BHEKISISA: Bringing it home: SA leads the charge to make

South Africa is positioning itself as a global hub for affordable HIV therapeutics, with the National Aids Council (NAC) launching an aggressive strategy to secure compulsory licences for locally-manufactured generic lenacapavir. This move represents a watershed moment for European pharmaceutical investors seeking exposure to Africa's $15bn+ annual healthcare market—and a critical test case for how intellectual property frameworks will evolve across the continent.

Lenacapavir, developed by Gilead Sciences, is a breakthrough long-acting HIV capsid inhibitor requiring only two injections annually, compared to daily oral regimens. The drug represents the first-in-class advancement in HIV treatment in nearly a decade, with potential to dramatically improve treatment adherence in sub-Saharan Africa, where pill burden remains a significant barrier to viral suppression.
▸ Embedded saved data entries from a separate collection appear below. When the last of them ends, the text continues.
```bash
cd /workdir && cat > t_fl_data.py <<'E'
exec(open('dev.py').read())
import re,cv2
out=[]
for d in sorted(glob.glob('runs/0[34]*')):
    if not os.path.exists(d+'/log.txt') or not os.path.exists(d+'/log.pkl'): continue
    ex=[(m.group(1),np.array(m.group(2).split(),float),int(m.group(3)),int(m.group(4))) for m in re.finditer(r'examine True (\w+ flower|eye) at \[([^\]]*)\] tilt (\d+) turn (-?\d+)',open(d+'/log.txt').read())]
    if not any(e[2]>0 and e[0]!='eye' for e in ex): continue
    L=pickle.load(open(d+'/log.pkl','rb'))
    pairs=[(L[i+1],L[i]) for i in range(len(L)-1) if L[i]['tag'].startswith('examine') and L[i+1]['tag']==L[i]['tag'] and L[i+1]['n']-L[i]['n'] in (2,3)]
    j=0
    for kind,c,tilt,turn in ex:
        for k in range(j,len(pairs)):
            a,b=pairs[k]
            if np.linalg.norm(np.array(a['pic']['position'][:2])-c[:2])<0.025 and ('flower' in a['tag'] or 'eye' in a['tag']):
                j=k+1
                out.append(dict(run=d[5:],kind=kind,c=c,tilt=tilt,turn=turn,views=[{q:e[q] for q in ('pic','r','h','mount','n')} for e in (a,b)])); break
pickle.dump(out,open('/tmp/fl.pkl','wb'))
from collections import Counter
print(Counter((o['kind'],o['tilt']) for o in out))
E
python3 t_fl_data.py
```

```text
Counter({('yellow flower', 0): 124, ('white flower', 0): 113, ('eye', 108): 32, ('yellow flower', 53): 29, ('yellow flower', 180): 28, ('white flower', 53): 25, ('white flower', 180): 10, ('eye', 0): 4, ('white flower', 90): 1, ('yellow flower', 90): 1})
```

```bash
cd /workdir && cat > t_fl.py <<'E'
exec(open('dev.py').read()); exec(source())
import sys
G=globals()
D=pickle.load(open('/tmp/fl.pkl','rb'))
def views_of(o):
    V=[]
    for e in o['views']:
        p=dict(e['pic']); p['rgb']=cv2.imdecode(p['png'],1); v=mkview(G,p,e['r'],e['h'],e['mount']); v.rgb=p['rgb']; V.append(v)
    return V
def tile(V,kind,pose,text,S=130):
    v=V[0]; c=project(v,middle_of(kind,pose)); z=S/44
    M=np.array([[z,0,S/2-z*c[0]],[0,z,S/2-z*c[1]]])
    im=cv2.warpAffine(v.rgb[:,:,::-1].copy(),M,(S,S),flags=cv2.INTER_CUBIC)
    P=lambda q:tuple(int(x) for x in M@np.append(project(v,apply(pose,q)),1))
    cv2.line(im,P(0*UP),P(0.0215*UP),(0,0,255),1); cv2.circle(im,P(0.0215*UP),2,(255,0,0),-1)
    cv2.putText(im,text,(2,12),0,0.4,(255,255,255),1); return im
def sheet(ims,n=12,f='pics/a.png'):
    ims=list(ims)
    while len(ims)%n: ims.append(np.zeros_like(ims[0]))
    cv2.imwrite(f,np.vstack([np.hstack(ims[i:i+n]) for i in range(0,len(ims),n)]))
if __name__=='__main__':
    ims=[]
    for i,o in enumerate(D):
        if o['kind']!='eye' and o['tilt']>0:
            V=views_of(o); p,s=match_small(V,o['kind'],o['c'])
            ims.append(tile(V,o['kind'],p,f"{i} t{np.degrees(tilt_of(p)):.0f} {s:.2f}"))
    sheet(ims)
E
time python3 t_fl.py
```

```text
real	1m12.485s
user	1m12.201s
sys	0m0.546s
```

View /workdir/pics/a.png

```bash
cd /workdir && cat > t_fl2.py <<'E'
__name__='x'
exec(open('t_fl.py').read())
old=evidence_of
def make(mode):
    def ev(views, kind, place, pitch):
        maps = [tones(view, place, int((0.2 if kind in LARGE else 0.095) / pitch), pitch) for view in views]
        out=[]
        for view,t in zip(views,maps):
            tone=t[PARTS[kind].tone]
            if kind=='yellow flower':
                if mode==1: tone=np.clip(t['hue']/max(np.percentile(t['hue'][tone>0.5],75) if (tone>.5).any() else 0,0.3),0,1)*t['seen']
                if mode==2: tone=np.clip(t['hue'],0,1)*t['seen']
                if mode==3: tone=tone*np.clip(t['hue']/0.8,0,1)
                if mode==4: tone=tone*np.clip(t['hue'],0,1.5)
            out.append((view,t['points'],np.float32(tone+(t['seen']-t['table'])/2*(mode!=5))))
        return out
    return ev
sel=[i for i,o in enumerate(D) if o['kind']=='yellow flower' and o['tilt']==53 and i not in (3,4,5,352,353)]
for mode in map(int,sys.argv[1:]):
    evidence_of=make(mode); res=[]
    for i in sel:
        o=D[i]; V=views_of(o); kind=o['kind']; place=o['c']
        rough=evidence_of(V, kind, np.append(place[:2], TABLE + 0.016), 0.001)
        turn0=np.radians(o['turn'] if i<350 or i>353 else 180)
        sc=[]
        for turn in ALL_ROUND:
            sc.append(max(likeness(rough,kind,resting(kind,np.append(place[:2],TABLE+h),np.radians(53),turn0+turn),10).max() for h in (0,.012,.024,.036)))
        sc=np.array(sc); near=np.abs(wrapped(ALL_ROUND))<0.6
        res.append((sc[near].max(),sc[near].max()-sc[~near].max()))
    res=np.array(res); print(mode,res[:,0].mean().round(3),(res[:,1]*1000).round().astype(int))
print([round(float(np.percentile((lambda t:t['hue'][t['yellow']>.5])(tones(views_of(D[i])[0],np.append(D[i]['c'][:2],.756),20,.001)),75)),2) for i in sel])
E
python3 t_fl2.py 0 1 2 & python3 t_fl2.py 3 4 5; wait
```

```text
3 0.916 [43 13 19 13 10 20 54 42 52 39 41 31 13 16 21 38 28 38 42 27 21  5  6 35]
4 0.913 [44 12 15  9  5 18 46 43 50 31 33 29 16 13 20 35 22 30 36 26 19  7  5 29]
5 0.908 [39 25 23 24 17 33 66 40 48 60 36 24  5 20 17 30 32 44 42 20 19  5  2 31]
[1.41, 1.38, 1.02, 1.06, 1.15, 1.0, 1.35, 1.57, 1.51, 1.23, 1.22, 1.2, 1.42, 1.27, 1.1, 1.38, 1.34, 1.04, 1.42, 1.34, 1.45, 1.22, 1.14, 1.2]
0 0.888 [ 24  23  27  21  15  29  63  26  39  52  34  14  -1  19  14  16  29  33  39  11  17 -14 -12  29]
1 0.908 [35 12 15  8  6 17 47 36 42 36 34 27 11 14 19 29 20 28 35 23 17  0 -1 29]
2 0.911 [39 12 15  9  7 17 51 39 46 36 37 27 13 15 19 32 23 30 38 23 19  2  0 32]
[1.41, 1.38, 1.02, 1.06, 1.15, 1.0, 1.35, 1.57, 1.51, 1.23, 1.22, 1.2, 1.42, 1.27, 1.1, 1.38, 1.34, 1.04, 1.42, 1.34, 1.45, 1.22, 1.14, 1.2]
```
South Africa's NAC is pursuing compulsory licensing under its amended Patent Act, enabling domestic manufacturers to produce generic versions without Gilead's consent—a legally permitted pathway under the TRIPS agreement.

The economic case is compelling. HIV prevalence in South Africa stands at 7.2% of the adult population, translating to approximately 2.4 million people living with HIV. Gilead's anticipated pricing for lenacapavir globally ranges from $35,000-$42,000 annually—prohibitive for most sub-Saharan markets. Generic alternatives could reduce cost-of-treatment to $500-$1,200 per patient annually, fundamentally reshaping HIV programme economics across the region. For European investors, this signals a €1.2bn+ addressable market opportunity across Southern Africa alone within five years.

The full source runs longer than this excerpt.